Беспредельность таящихся внутри образов, ничем не ограниченная, ярко выраженная целостность бытия, не тронутого еще резцом скульптора – доподлинная вещь в себе, черный ящик.
Таким интуитивно увидела она Орра теперь и более всего поразилась в нем
– силе. Ей еще не доводилось встречать личность сильнее – Орр был неколебим, как скала, как краеугольный камень самого бытия. Вот почему он так приглянулся с первой же встречи, сообразила Хитер. Мощь манила ее, она стремилась к силе, как мотылек на свет. У Хитер был немалый сексуальный опыт, сводившийся по сути к постоянным изменам, но ни разу еще не доводилось столкнуться с подлинно сильной личностью, даже просто опереться
– для всех мужиков, этих хлюпиков, опорой становилась как раз она сама. Тридцать лет ждала она встречи с кем-нибудь, способным подставить плечо и не жаждущим ответных презентов…
Вот он, здесь, этот психованный заморыш с красными глазами – ее башня Давидова, ее твердыня.
Жизнь – несусветная карусель, думала Хитер. Никогда не знаешь, что ждет тебя за углом.
Пока Орр занимался у плиты незатейливой готовкой, она сняла плащ и бросила его на койку. Джордж расстарался – сварганил динамит, не кофе: 97 процентов кофеина, 3 – всего остального.
– А себе?
– Уже из ушей течет, боюсь, сердце не выдержит.
Сердце Хитер тоже рвалось из груди, но по иной причине.
– Может, сходить все-таки за бренди?
Джордж поморщился.
– Глоточек не повредит – наоборот, поможет взбодриться. Так я сбегаю?

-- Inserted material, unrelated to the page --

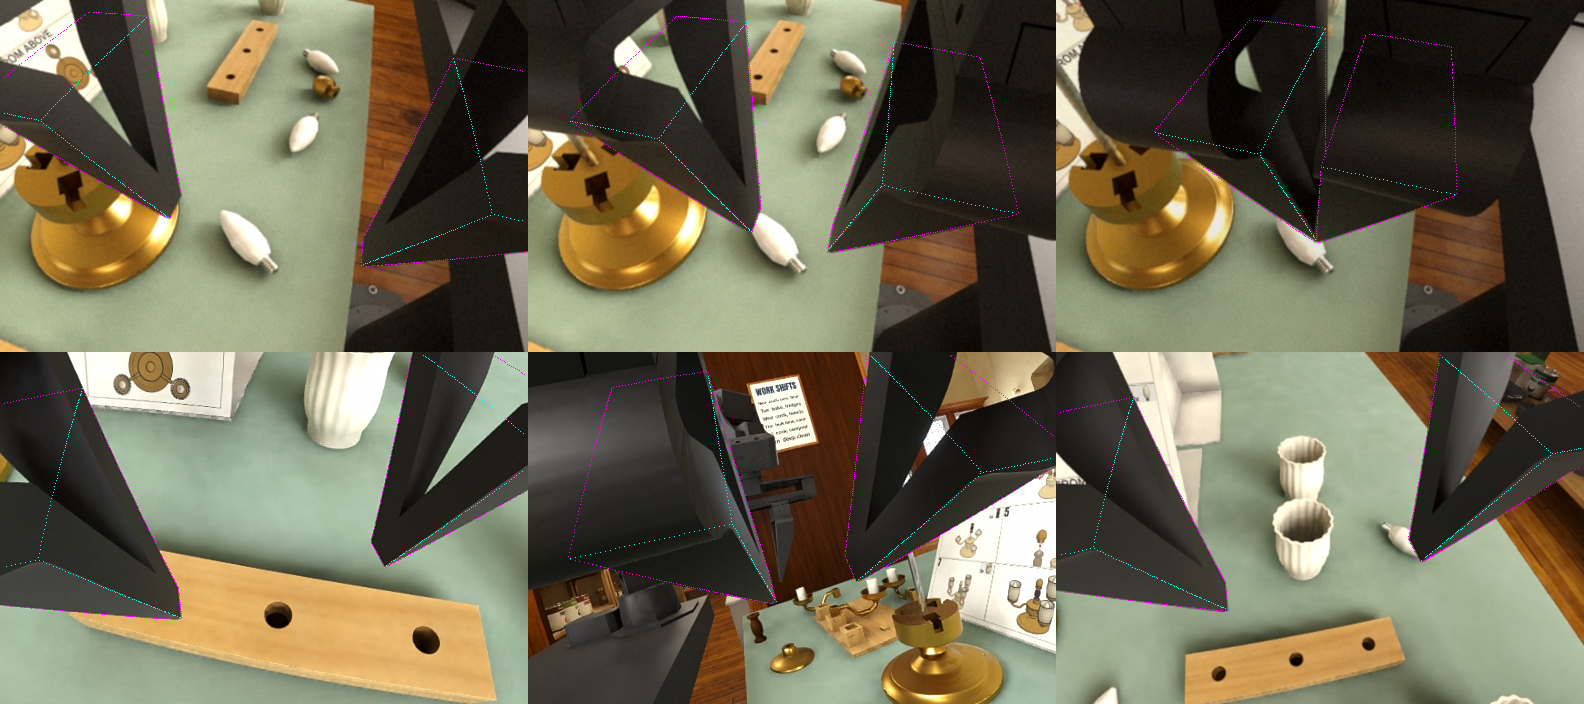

Джордж с порога посветил ей крохотным фонариком. Голосил ручей, лес вокруг стоял онемелый, в небесах корчила злобные рожи чужая луна.
Плеснув в стакан весьма скромную порцию, Орр подозрительно принюхался, пригубил и заметно содрогнулся.
– Круто, – выдохнул он, прикончив дозу залпом.
Хитер одарила его поощрительным взглядом.
– Всегда таскаю с собой фляжку, – сообщила она. – Ровно пинта note 7. В машине прячу в бардачок, чтобы бобиков не дразнить, когда придется доставать из сумки лицензию. Но обычно фляжка всегда при мне. Удивительно, но разок-другой за год бренди приходится как нельзя более кстати, просто-напросто выручает.
– Так вот почему у вас с собой такая сум… сумища, – заметил Орр слегка проспиртованным голосом.
– В яблочко! Пожалуй, я тоже плесну себе малость, прямо в кофе. Чтобы разжижить немного. Уж больно он крепкий… Скажите, Джордж, как это вам удалось высидеть чуть ли не… чуть ли не семьдесят часов без сна?
– Ну, не совсем так. Я не ложился, это верно. Но можно ведь вздремнуть и сидя – пусть и не по-настоящему, без снов. Чтобы увидеть сон, надо обязательно лечь. Расслабить главные мышцы. Вычитал в книжке. Действует, и неплохо, до сих пор мне вполне удавалось дремать без сновидений. Когда совсем невмоготу – встанешь, походишь. Правда, под конец начинается нечто вроде галлюцинаций. У меня, к примеру, стали ерзать вдоль стен разные вещи.
– Вы должны немедленно прекратить это самоистязание!
– Да, знаю. Просто хотелось продержаться подольше. И подальше. От Хабера.
Пауза. Казалось, Джордж снова поплыл. Наконец раздался нервический смешок.
– Единственный выход, что приходит в голову, – сказал Орр печально, – это самоубийство. Но не хочется ведь. И пока не кажется единственно верным.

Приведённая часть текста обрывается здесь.